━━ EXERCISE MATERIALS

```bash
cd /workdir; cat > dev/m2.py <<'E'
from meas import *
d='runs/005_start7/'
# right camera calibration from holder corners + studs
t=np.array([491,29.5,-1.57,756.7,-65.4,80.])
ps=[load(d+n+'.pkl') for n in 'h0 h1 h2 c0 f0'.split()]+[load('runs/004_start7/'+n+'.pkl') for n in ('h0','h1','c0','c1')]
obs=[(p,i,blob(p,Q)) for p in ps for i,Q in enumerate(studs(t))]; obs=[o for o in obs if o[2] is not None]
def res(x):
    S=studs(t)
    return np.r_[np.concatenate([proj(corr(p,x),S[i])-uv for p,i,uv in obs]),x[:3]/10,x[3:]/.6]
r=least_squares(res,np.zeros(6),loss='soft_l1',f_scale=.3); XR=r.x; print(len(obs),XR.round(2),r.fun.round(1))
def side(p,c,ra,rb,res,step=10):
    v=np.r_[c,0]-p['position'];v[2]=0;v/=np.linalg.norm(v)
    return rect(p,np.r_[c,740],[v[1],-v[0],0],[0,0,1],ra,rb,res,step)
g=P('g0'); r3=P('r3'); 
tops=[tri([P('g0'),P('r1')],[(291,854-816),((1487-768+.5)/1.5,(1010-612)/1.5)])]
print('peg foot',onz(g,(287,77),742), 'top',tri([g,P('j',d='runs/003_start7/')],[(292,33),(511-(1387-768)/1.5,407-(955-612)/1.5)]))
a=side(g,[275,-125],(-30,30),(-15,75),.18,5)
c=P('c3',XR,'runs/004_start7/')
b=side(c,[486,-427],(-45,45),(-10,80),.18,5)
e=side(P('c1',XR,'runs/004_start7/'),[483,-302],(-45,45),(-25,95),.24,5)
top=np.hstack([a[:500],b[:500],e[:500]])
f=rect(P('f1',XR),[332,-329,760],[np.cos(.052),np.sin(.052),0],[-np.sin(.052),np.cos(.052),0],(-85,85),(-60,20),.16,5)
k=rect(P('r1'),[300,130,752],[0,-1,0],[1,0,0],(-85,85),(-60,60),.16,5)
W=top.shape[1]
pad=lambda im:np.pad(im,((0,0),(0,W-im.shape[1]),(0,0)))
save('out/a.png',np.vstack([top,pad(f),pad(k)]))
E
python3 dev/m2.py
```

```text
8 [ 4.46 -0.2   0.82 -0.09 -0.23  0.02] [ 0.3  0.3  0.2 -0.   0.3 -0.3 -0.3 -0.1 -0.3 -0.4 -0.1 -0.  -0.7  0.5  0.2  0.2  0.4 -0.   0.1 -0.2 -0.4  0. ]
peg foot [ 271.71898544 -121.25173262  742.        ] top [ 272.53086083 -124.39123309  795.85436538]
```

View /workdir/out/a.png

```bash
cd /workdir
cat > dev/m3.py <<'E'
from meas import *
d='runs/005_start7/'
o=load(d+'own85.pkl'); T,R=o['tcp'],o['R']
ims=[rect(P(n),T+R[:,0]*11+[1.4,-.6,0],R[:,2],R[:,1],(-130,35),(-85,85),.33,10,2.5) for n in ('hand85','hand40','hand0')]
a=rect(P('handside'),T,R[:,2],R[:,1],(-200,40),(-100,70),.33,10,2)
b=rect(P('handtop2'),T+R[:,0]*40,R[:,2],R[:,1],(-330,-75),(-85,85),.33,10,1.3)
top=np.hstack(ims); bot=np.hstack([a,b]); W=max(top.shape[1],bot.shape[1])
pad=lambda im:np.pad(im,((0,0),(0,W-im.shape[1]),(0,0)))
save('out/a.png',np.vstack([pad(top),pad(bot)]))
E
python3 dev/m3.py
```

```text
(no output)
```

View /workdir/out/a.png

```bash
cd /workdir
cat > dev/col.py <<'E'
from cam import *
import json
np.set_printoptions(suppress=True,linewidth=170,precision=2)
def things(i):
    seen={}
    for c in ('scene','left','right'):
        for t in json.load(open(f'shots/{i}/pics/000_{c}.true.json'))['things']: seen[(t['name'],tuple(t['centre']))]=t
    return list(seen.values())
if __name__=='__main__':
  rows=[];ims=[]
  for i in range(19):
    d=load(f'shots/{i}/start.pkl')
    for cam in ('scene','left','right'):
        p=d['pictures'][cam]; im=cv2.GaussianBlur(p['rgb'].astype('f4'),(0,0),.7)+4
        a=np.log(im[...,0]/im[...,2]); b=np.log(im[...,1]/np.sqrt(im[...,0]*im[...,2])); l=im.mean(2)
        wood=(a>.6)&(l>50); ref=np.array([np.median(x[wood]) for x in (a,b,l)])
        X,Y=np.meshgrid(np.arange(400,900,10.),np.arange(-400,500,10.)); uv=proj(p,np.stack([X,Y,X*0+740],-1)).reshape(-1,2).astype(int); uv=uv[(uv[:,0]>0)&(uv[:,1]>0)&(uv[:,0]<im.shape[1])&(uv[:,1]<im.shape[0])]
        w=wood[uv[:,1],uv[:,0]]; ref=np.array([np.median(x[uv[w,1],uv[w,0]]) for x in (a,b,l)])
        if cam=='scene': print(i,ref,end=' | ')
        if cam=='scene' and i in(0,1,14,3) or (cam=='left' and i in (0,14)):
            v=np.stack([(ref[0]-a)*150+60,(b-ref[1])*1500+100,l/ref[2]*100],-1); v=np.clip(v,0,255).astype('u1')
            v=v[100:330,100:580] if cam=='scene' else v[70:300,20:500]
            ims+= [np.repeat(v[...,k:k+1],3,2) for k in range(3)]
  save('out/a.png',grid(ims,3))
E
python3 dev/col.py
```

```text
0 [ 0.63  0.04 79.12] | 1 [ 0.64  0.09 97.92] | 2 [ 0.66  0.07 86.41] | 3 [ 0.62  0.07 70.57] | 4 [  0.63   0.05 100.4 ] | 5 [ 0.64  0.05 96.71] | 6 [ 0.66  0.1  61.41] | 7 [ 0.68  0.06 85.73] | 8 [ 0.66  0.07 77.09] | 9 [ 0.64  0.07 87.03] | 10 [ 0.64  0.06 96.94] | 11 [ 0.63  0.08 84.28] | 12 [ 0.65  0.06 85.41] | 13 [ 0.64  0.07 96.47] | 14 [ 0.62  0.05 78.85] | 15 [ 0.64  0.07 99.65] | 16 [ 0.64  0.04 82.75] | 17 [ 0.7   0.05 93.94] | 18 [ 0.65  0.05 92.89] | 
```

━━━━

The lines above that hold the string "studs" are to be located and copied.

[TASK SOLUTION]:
# right camera calibration from holder corners + studs
obs=[(p,i,blob(p,Q)) for p in ps for i,Q in enumerate(studs(t))]; obs=[o for o in obs if o[2] is not None]
    S=studs(t)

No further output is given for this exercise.